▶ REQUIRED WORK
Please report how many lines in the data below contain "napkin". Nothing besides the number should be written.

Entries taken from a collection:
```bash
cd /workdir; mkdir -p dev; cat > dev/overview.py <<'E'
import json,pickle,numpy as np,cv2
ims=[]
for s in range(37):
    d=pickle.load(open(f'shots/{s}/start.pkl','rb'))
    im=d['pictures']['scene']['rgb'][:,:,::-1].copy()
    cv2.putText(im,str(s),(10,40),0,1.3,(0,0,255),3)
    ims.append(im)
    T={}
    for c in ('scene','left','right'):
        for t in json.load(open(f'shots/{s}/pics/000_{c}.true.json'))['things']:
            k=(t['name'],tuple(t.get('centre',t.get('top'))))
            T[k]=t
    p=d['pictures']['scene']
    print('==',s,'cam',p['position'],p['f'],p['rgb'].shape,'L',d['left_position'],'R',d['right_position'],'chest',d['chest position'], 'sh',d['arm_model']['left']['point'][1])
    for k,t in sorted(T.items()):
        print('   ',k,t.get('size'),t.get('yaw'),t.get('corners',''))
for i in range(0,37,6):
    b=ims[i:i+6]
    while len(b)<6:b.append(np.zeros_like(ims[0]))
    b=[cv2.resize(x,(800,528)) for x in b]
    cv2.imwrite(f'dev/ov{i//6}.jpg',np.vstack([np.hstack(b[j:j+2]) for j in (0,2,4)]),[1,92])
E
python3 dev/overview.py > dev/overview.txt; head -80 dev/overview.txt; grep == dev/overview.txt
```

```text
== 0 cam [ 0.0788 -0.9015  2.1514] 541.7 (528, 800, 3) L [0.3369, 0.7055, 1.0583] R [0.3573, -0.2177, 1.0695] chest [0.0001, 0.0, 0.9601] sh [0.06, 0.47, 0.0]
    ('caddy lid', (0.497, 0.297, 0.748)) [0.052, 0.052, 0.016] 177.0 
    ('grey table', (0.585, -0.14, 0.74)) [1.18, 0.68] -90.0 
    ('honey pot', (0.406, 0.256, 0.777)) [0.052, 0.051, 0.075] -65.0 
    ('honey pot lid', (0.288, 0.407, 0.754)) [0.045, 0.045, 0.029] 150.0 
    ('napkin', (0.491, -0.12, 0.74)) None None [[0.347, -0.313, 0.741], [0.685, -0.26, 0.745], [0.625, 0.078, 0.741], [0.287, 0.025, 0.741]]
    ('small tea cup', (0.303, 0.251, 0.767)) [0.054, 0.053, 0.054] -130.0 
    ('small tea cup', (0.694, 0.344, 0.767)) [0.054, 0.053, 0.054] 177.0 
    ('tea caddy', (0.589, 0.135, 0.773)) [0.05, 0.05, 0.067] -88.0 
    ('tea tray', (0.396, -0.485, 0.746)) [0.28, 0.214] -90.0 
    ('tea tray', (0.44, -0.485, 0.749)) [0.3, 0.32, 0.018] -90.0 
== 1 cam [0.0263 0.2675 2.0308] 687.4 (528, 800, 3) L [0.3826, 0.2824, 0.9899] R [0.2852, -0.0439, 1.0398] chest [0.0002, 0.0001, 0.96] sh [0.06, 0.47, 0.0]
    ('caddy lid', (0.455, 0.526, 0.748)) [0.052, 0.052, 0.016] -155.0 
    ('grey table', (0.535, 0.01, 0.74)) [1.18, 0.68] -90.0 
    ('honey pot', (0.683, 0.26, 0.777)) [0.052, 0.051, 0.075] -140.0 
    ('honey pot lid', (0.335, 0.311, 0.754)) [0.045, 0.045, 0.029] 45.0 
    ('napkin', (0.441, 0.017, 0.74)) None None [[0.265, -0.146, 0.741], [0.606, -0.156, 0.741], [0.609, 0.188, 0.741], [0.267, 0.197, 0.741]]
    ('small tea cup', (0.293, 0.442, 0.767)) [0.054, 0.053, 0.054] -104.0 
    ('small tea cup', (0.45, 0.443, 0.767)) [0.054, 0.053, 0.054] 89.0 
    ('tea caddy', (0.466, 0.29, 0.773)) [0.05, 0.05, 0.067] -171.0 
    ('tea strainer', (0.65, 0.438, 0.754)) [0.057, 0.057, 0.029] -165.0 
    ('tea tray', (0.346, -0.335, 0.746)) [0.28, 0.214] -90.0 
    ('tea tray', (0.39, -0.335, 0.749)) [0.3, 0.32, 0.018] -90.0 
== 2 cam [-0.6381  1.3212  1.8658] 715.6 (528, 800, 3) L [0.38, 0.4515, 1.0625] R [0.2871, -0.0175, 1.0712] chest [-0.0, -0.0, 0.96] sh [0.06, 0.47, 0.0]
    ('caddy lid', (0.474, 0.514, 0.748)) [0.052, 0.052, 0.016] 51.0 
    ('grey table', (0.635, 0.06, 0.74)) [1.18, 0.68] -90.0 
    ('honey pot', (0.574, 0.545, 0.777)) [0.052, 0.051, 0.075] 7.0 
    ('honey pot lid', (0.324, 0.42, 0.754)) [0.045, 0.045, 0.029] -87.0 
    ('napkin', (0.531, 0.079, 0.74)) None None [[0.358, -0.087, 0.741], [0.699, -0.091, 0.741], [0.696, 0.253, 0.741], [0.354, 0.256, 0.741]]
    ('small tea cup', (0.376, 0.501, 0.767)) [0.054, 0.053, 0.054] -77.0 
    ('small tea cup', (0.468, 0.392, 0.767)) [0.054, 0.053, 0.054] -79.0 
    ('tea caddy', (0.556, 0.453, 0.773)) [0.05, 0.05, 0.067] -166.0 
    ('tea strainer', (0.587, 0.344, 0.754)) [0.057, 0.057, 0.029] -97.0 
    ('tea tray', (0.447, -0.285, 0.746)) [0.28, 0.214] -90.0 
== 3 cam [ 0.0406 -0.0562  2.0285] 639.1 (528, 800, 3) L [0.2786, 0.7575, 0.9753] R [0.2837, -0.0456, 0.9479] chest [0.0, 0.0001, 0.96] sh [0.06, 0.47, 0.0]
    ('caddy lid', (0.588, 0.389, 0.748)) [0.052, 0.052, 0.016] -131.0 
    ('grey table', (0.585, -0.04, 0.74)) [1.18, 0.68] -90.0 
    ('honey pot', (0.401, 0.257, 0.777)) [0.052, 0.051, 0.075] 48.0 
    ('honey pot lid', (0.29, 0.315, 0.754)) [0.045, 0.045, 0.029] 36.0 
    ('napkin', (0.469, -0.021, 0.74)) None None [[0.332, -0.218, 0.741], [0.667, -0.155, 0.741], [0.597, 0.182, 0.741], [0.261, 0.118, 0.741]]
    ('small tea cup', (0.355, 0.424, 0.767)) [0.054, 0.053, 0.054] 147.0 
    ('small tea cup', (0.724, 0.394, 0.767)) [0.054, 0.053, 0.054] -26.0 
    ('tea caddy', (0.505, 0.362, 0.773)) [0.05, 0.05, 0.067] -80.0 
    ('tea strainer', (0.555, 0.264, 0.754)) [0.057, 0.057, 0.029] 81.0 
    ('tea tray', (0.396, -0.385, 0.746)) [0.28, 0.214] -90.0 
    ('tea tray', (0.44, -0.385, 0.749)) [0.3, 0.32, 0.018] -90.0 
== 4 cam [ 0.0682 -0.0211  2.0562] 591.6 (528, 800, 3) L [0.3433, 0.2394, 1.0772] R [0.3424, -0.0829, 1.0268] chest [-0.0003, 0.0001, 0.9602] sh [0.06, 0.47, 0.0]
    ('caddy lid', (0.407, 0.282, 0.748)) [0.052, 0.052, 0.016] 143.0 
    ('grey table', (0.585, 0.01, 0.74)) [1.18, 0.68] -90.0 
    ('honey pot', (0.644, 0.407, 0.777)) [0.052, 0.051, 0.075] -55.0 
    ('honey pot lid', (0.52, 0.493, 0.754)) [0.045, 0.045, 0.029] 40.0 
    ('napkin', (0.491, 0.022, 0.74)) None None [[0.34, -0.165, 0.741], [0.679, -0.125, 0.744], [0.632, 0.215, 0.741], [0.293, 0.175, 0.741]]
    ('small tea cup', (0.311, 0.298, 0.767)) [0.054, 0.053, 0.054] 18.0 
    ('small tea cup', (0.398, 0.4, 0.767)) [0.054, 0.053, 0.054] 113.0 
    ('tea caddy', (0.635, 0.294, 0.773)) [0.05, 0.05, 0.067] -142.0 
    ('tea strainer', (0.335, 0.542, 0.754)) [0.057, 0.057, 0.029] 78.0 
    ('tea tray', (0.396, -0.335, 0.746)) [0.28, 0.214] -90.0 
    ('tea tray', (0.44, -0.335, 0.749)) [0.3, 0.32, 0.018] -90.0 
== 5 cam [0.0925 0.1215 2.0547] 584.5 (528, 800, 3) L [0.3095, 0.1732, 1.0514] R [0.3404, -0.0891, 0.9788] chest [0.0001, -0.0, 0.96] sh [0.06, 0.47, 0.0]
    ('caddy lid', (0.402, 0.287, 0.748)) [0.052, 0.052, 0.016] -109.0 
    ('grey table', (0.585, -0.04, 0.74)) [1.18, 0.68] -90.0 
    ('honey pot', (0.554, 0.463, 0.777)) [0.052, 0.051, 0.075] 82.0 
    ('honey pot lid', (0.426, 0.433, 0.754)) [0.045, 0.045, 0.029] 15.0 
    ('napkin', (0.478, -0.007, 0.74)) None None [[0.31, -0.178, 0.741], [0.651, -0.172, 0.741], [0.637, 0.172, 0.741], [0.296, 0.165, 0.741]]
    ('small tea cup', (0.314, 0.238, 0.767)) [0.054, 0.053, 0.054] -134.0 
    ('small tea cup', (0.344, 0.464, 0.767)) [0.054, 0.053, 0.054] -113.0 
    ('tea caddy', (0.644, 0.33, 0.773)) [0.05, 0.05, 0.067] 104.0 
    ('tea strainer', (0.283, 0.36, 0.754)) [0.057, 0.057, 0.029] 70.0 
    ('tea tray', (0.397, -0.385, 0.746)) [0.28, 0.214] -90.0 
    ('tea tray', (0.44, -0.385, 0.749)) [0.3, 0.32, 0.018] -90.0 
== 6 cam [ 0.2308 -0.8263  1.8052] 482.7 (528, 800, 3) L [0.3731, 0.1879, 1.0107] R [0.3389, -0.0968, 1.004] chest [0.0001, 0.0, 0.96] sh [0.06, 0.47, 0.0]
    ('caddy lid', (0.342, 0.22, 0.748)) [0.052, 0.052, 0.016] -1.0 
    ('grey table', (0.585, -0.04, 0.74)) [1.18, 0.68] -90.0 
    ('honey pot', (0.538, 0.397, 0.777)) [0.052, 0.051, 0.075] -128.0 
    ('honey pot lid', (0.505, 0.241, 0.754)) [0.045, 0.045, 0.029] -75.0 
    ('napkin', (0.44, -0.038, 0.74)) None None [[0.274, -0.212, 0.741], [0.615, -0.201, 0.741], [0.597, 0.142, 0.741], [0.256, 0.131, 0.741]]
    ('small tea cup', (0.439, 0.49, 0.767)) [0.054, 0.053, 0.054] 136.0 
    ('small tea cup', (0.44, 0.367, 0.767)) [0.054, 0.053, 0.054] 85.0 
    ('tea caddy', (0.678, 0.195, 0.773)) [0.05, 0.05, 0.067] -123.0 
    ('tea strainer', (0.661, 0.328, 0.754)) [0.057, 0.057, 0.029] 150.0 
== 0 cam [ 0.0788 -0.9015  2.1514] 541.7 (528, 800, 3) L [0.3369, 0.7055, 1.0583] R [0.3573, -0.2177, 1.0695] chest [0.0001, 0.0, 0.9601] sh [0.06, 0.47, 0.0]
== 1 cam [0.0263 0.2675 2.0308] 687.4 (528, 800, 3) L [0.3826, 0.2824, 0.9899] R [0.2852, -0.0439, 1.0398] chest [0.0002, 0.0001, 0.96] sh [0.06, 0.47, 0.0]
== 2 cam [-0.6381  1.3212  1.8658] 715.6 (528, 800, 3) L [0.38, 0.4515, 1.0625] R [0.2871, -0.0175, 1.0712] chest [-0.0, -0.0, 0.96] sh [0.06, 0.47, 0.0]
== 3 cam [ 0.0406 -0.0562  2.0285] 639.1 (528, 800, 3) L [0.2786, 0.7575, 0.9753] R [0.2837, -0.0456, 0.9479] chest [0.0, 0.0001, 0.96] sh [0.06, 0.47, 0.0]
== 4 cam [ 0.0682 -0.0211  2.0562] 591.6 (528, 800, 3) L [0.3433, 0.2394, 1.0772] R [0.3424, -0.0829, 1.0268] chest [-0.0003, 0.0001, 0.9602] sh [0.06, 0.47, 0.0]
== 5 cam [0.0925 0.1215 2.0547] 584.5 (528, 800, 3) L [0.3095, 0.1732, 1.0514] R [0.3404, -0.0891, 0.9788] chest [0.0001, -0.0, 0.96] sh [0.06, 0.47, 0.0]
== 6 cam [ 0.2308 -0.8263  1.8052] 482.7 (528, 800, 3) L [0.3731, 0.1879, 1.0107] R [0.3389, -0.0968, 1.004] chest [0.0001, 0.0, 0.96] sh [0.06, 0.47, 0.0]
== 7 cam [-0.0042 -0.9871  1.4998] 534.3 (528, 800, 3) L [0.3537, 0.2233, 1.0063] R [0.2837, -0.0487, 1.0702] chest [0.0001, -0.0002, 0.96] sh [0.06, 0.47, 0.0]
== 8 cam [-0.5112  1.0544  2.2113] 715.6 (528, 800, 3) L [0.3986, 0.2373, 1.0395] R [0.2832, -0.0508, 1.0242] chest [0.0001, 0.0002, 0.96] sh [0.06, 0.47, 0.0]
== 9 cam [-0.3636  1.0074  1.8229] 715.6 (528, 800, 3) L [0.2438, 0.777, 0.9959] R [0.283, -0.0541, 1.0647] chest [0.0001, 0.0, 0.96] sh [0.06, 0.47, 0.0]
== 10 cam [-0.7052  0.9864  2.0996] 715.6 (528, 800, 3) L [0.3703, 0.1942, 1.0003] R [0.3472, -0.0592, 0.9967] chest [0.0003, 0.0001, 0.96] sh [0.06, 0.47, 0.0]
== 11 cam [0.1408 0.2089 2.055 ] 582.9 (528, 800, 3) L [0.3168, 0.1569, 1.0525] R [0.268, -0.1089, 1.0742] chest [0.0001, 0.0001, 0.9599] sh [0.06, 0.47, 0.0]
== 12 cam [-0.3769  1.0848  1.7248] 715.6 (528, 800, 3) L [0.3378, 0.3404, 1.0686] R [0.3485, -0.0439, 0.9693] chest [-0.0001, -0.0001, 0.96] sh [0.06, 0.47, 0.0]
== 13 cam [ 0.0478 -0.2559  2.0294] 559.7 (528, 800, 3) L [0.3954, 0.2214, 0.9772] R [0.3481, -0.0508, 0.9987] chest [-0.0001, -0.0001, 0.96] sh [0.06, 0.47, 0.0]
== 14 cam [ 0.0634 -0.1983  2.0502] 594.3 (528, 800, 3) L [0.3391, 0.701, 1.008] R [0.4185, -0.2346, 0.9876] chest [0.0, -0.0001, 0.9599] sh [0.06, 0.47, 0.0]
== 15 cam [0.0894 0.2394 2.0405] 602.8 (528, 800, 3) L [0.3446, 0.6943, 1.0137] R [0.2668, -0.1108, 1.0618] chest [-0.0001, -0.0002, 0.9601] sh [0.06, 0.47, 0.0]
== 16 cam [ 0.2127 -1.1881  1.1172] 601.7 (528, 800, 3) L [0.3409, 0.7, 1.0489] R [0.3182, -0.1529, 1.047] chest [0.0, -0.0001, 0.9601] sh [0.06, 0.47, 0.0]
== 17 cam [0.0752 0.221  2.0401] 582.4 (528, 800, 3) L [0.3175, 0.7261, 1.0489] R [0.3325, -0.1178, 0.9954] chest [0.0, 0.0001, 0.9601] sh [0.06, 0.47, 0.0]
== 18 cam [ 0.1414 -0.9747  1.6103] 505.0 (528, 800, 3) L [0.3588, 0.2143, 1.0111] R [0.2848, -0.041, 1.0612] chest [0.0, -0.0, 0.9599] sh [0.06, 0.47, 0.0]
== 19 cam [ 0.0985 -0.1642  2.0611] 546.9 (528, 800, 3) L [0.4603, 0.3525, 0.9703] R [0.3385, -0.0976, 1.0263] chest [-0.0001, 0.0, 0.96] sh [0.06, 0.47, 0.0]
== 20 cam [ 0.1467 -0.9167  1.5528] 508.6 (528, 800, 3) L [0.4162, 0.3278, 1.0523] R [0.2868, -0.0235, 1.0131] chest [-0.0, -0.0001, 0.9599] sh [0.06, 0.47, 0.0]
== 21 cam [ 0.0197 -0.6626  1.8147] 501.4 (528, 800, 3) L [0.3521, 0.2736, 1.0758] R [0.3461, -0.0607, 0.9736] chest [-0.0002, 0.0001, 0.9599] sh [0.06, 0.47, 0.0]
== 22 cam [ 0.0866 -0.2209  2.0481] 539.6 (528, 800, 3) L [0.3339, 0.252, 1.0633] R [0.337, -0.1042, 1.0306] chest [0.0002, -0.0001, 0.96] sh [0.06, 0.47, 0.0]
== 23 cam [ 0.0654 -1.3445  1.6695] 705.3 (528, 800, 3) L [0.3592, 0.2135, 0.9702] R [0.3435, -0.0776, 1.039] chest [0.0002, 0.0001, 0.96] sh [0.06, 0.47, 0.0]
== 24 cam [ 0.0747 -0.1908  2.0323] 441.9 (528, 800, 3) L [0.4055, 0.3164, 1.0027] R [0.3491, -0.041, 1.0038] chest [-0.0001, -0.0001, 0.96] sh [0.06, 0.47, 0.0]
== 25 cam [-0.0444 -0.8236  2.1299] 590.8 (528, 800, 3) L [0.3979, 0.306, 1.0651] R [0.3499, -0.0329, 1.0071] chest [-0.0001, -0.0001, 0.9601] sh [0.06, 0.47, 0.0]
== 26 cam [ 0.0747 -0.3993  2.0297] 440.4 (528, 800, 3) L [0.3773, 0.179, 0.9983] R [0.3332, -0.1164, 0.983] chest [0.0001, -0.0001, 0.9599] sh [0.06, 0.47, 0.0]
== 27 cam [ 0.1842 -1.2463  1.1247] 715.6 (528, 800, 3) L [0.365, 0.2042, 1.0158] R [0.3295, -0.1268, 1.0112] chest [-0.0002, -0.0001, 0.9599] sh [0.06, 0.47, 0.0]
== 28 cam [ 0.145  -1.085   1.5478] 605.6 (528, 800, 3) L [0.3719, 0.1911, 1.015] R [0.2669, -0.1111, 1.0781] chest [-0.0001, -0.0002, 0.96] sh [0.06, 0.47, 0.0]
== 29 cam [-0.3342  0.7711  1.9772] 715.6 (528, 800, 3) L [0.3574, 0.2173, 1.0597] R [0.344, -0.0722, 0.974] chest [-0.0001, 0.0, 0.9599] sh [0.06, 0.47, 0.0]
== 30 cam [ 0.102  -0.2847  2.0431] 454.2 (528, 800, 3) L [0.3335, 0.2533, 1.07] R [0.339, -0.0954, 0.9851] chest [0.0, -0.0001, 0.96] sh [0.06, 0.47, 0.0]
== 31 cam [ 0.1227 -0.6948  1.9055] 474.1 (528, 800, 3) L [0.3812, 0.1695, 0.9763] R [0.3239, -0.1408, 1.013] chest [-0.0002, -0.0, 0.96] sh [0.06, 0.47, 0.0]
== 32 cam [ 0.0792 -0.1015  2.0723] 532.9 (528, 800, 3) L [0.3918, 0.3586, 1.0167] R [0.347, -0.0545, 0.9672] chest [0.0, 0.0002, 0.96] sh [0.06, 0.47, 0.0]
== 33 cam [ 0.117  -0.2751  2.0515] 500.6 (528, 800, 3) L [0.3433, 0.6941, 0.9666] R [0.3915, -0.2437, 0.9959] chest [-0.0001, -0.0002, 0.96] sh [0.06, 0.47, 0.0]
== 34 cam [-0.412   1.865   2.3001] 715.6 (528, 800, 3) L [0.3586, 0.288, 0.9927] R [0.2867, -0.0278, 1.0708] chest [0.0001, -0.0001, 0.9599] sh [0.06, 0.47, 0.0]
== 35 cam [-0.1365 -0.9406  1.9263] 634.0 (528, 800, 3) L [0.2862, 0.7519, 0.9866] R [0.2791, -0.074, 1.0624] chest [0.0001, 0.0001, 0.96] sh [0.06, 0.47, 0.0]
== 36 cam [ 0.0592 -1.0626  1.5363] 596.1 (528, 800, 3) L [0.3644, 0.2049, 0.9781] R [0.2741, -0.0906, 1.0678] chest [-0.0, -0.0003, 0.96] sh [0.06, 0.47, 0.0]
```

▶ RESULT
7